Christmas thoughts

Categories: uncategorized

Date: 24 December 2008 11:36:25

I doubt we'll be on the computer tomorrow, so I take this opportunity to wish you all a really lovely Christmas and to thank you, too, for your amazing support for us through all the traumas (and delights, she says, as she hears frantic squeaking from the far corner of the room!) of this year.

Two years someone said to me that Christmas was the worst possible time for my dad to die. But what better time? The message of Christmas is that God loved us far too much to allow death to be the end. The promise of eternal life is never stronger than at Christmas or at Easter. If that baby hadn't been born in Bethlehem, then there'd have been more need to mourn the loss of my Dad.

That hope and promise is just as important to me today. The birth of Christ was a clear signal from God that we are not alone, even in our darkest hour. That He loves and cares so much for us that He was willing to take on tremendous suffering in order to bring us into the light.

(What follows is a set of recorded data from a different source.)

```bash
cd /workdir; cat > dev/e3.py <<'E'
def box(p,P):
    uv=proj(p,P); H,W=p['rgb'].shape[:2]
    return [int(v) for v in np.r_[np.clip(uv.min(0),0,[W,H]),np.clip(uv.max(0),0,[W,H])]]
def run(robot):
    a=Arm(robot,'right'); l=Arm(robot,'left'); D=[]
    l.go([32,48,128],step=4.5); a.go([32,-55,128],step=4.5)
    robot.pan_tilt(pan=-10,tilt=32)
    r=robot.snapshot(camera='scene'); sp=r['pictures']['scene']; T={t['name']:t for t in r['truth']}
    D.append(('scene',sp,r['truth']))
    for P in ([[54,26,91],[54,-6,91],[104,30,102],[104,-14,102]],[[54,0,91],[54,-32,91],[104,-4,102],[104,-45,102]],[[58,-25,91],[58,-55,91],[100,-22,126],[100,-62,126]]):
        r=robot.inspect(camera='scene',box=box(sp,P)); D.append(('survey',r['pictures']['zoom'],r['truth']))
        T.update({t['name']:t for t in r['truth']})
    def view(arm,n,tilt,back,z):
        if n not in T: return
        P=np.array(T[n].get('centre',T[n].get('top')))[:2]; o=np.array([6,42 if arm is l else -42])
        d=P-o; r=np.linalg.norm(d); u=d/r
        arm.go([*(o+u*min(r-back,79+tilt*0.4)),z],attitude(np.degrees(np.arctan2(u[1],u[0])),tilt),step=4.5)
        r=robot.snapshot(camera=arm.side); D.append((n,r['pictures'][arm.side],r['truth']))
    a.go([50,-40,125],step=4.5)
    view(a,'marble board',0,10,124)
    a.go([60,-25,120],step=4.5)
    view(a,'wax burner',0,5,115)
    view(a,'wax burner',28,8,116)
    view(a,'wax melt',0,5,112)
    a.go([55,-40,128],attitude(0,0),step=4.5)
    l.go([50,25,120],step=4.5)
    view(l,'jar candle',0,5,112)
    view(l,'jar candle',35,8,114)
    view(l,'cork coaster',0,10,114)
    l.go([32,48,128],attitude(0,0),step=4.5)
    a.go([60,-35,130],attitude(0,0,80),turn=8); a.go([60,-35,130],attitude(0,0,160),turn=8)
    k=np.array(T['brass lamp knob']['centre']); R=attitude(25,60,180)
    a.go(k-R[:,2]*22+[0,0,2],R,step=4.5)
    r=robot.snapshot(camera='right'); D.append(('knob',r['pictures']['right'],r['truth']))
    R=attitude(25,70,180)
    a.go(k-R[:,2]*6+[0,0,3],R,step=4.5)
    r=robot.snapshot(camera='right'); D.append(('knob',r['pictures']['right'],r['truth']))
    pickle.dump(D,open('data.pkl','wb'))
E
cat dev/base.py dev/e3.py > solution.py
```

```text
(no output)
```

Though not a Catholic, I think often of Mary at Christmas - in fact, ever since taking on the role of Mary for the nativity play on Ship of Fools I've felt a strong empathy. When you adopt a child, you're told that it's not going to be easy, that there'll be heartache and trauma - Mary knew that too when she accepted God's will for her, and more so by far than what we're going through. It's a scary thing to say to God "I trust you. I will do what you ask of me". Yet Mary did it, and at such an early age too. A single mother for a time, too.

The worries of tomorrow will wait until the time is right, and I have to trust that God will be there by my side every step of the way as I make decisions and wait for decisions to be made which will affect my life and the lives of those I love. But for the moment there is only one thing of importance. The birth of a Saviour.